Despite the morning heat and humidity, they were learning new manuevers and tactics in order to keep the community safe in an emergency.
It is a situation that has played out before in other parts of the country and Wednesday, SWAT team members practiced how to respond if a gunman ever took a bus hostage.
"The things that I've seen done here I hope I never see, but again, we have to be prepared for those situations," Archbald Police Chief Tim Trently said.
Trainers from Tulsa, Oklahoma have been working with the county's SWAT Team for the last three days.
They practiced different manuevers, working with SWAT Team members on how to capitalize on their speed and the element of surprise. The goal: to save lives.

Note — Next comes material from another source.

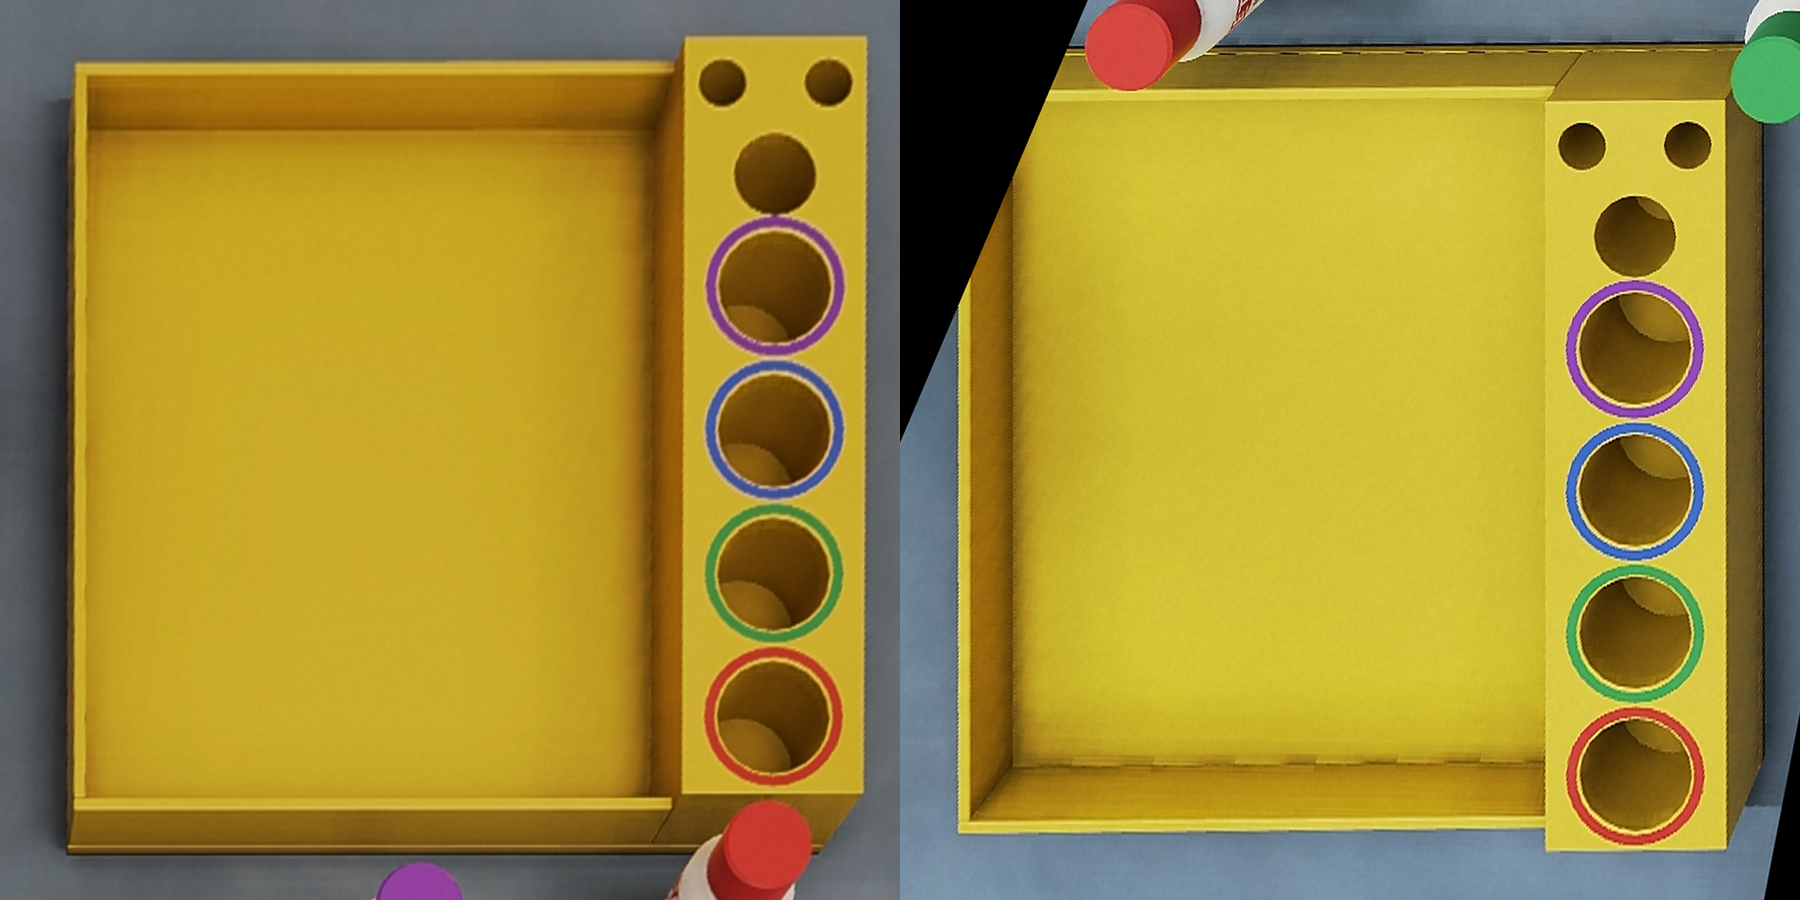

"We're allowing them as a team to work together, to build their rappore, to get as many rehersals as they can," trainer James Comstock said.
Interns with the Lackawanna County District Attorney's Office served as mock "hostages" on the bus for the scenario and even for them the training was eye-opening.
"We know them (SWAT Team members) personally and we know what they do but to be able to see them practice, live in action, it gives you a different respect level for them and they really do a good job," intern Brian Levy said.
SWAT team members say they requested the training session and paid for it themselves by selling T-Shirts and other fundraisers.
"Practice makes perfect, you know? So that's what it is all about," Chief Trently said.